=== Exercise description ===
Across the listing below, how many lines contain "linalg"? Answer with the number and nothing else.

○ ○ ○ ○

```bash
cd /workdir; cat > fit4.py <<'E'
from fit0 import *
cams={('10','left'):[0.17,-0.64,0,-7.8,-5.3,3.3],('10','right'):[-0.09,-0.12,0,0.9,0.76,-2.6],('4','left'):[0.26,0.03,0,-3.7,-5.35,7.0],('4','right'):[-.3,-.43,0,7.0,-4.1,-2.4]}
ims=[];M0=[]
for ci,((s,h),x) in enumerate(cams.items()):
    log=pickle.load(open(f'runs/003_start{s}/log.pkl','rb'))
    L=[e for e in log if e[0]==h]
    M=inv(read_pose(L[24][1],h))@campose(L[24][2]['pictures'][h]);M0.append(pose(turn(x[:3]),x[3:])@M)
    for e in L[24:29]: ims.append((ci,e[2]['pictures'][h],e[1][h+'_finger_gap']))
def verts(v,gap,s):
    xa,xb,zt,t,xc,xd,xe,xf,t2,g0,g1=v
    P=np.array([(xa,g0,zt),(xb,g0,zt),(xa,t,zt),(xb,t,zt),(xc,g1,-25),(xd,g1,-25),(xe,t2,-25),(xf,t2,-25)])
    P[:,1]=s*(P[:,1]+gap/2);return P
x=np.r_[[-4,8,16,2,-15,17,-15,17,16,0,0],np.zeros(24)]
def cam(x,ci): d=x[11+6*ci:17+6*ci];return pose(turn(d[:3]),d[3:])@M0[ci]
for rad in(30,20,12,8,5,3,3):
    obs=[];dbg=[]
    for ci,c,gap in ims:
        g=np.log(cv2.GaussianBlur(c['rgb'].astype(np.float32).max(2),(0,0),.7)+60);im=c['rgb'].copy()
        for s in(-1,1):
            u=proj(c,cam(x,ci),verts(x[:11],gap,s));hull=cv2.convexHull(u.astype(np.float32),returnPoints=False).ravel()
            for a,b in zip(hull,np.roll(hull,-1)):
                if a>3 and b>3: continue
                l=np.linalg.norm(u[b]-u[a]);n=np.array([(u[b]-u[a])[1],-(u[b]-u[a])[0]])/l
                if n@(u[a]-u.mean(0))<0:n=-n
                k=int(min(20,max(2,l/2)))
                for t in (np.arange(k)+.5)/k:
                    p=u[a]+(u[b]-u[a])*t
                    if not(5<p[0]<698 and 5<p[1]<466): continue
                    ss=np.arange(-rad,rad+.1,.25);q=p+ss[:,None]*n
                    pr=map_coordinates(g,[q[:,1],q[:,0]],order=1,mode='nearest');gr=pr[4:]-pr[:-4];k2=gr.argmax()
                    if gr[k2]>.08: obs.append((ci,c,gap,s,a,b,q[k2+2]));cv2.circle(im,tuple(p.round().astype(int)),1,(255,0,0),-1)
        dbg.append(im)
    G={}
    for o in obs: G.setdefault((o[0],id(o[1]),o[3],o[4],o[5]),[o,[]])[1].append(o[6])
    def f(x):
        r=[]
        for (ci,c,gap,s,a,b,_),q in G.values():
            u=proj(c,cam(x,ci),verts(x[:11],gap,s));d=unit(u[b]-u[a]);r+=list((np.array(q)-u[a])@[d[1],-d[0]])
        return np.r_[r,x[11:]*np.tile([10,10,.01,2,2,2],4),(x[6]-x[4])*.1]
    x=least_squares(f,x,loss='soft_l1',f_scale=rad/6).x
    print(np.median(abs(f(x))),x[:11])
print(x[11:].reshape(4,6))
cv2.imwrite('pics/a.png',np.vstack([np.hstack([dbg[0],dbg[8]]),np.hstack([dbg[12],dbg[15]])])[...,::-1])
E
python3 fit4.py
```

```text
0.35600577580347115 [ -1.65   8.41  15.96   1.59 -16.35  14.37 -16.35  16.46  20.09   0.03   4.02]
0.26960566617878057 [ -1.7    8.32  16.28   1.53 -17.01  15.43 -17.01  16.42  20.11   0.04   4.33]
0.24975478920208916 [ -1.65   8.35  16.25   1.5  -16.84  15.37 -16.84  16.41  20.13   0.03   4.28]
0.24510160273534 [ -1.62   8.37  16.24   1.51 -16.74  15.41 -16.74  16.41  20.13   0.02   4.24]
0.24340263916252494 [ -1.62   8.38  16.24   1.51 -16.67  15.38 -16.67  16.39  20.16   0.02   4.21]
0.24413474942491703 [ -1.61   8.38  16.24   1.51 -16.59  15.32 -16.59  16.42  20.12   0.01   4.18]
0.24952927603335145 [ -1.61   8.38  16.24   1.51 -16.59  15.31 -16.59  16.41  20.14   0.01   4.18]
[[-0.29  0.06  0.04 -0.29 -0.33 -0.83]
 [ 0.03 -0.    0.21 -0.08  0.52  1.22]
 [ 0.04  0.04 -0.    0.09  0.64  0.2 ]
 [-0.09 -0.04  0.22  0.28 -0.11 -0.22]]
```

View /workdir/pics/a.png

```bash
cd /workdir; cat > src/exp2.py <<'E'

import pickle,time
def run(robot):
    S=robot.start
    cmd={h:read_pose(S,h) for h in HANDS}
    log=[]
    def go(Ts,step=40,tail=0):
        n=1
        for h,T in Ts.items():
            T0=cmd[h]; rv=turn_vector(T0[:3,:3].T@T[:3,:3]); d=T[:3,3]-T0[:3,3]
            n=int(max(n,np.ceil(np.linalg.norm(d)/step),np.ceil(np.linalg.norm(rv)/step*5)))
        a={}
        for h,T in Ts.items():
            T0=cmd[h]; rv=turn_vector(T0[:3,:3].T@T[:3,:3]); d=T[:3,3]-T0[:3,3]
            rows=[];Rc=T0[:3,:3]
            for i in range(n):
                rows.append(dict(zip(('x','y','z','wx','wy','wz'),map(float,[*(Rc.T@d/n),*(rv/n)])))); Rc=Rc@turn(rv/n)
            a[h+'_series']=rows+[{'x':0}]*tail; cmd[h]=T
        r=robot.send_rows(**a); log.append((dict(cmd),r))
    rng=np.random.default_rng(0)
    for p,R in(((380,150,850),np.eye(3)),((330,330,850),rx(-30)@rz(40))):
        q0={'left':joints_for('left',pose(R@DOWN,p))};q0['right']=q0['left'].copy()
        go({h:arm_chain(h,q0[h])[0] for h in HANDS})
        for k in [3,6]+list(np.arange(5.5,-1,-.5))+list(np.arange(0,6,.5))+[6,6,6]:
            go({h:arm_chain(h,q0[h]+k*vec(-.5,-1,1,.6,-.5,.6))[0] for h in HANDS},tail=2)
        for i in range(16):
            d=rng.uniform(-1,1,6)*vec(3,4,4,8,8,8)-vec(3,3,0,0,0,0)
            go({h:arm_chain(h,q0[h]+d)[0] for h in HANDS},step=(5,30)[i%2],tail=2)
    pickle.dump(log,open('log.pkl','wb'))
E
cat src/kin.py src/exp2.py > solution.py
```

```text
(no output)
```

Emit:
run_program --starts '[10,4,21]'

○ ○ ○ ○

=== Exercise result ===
2